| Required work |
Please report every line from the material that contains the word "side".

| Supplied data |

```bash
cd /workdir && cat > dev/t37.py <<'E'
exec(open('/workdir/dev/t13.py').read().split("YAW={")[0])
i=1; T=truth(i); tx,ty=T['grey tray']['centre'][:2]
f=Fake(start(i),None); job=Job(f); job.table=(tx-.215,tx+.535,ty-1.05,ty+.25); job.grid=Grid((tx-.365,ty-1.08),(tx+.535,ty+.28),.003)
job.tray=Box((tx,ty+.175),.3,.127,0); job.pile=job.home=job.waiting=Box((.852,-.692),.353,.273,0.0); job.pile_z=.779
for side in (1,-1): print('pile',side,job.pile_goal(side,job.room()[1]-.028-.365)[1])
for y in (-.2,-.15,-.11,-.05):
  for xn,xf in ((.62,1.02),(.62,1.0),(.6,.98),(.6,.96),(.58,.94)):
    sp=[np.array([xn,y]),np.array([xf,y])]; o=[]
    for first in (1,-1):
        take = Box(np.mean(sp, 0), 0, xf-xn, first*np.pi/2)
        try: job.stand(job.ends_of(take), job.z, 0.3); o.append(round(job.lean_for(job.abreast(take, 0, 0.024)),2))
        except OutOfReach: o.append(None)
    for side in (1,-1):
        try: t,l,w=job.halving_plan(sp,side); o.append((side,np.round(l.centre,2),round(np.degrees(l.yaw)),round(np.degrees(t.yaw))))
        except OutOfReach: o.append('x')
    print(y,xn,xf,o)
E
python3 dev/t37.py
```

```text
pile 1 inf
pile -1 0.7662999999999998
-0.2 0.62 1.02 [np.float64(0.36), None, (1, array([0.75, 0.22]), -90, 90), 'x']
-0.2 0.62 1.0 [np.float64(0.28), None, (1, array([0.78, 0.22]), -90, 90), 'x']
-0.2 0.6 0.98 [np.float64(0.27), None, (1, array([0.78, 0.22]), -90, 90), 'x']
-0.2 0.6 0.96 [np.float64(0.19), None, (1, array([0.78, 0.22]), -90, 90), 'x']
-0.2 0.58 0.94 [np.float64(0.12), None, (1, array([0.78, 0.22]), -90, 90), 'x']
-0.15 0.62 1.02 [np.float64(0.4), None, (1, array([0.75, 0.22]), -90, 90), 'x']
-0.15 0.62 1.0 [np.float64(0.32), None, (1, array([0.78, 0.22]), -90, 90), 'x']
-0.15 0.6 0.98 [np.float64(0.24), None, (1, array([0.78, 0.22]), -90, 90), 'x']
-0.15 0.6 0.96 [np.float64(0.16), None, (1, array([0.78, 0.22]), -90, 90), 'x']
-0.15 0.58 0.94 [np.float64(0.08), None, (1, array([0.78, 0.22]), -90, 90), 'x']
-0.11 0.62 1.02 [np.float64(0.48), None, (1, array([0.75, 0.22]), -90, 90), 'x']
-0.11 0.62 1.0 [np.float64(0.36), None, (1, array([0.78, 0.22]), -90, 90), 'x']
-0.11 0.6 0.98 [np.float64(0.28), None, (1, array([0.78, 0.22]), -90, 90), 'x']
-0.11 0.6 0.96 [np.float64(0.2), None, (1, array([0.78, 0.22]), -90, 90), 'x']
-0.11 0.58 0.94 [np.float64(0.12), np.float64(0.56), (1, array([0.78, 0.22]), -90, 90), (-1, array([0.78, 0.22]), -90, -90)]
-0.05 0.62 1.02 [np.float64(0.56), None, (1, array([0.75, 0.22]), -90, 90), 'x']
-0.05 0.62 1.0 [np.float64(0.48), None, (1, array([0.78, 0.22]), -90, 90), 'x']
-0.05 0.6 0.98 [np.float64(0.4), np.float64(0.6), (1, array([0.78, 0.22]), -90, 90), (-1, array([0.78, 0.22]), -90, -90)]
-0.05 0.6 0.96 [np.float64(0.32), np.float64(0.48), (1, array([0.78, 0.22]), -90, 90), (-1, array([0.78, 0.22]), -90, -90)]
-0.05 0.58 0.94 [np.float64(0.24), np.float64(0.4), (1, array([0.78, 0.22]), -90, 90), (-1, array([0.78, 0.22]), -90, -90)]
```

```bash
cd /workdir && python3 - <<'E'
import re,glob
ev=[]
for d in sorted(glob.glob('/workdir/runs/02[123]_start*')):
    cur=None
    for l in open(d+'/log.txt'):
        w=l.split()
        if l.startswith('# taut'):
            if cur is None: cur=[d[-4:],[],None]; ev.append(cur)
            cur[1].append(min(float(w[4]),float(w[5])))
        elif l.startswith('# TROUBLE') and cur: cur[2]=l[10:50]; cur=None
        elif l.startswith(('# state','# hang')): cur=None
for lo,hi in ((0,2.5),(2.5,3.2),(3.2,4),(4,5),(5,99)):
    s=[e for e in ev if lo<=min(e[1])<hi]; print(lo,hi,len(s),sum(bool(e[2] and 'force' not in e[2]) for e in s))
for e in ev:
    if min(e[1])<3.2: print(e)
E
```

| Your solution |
for side in (1,-1): print('pile',side,job.pile_goal(side,job.room()[1]-.028-.365)[1])
    for side in (1,-1):
        try: t,l,w=job.halving_plan(sp,side); o.append((side,np.round(l.centre,2),round(np.degrees(l.yaw)),round(np.degrees(t.yaw))))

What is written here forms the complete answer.